As Major League Baseball begins to dig out from its steroids scandal, new kinds of performance-enhancing substances are sweeping big-league clubhouses: Ritalin, Adderall and other drugs designed to help with Attention-Deficit Disorder. According to records MLB officials turned over to congressional investigators as part of George Mitchell's probe into steroid use in baseball, the number of players getting "therapeutic use exemptions" from baseball's amphetamines ban jumped in one year from 28 to 103—which means that, suddenly, 7.6 percent of the 1,354 players on major-league rosters had been diagnosed with ADD.

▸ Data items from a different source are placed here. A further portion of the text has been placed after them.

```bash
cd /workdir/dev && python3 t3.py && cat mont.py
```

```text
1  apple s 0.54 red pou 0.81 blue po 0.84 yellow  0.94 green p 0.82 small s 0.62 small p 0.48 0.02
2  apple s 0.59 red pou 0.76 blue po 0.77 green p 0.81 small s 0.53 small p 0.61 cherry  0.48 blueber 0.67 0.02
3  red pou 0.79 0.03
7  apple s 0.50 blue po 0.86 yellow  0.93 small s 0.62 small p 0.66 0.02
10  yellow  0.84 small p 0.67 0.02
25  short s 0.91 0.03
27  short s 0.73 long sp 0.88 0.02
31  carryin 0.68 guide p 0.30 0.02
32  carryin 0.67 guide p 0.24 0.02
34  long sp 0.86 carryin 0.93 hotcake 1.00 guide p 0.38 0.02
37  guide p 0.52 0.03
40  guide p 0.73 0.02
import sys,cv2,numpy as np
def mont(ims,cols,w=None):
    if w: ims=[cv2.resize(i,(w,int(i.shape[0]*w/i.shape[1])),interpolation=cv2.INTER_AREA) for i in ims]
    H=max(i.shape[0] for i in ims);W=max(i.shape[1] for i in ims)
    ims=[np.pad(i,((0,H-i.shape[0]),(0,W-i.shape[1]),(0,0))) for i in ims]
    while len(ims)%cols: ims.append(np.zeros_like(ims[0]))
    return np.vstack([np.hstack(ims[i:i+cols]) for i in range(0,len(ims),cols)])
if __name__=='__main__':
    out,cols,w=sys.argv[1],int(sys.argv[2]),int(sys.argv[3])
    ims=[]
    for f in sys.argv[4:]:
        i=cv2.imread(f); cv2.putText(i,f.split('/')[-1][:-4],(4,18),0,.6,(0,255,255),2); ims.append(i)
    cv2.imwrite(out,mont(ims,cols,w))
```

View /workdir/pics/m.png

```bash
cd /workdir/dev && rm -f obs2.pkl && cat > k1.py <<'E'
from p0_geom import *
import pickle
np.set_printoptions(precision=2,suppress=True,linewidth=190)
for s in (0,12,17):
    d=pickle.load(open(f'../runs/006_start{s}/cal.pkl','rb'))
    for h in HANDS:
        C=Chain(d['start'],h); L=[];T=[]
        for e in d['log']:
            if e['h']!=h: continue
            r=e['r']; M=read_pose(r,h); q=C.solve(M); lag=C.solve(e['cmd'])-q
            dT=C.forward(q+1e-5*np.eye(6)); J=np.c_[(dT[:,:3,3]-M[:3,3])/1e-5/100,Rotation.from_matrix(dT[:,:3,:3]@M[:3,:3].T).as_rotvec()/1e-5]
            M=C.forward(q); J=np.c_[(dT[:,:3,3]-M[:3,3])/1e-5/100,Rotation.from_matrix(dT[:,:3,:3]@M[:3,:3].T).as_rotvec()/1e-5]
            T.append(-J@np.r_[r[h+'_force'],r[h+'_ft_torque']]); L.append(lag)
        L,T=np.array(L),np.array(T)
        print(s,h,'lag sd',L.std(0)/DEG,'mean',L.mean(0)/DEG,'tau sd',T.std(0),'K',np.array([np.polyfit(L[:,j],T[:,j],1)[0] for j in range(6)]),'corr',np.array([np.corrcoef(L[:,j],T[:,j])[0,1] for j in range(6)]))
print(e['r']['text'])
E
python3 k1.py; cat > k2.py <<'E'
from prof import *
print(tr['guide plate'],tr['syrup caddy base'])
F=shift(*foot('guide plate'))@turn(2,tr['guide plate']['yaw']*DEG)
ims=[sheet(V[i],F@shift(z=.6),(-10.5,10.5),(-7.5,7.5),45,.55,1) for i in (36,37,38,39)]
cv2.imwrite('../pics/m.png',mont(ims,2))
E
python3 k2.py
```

One possible reason for this increase: in 2005 baseball banned the use of "greenies," amphetamines that help players remained focused and energetic through the rigors of a 162-game season. Amphetamines were once as common as deli spreads in big-league clubhouses—in some, greenies were used to spike the coffee. Players are now seeking doctors' prescriptions for ADD medications, usually Ritalin and Adderall, apparently to replace the now-illegal energy boosting drugs. (Ritalin is the trade name for the drug methylphenidate, and Adderall is an amphetamine-dextroamphetamine; they are both considered stimulants.)
Certainly, some of the players getting prescriptions for ADD medications may have a legitimate medical need, says David Goodman, a Johns Hopkins University doctor who has been invited to help Major League baseball develop a new strategy for amphetamines. But he calls the ADD drug spike "troubling," since it inevitably raises suspicion that players have simply found a way to evade the amphetamine ban. No cases of abuse have been reported. Determining which cases might be bogus would require a thorough study of both the prescribing doctors and the thoroughness of their examination process. Baseball commissioner Bud Selig says the league is investigating the ADD diagnoses to determine which ones are legitimate medical problems and which ones might be attempts to evade the amphetamines ban.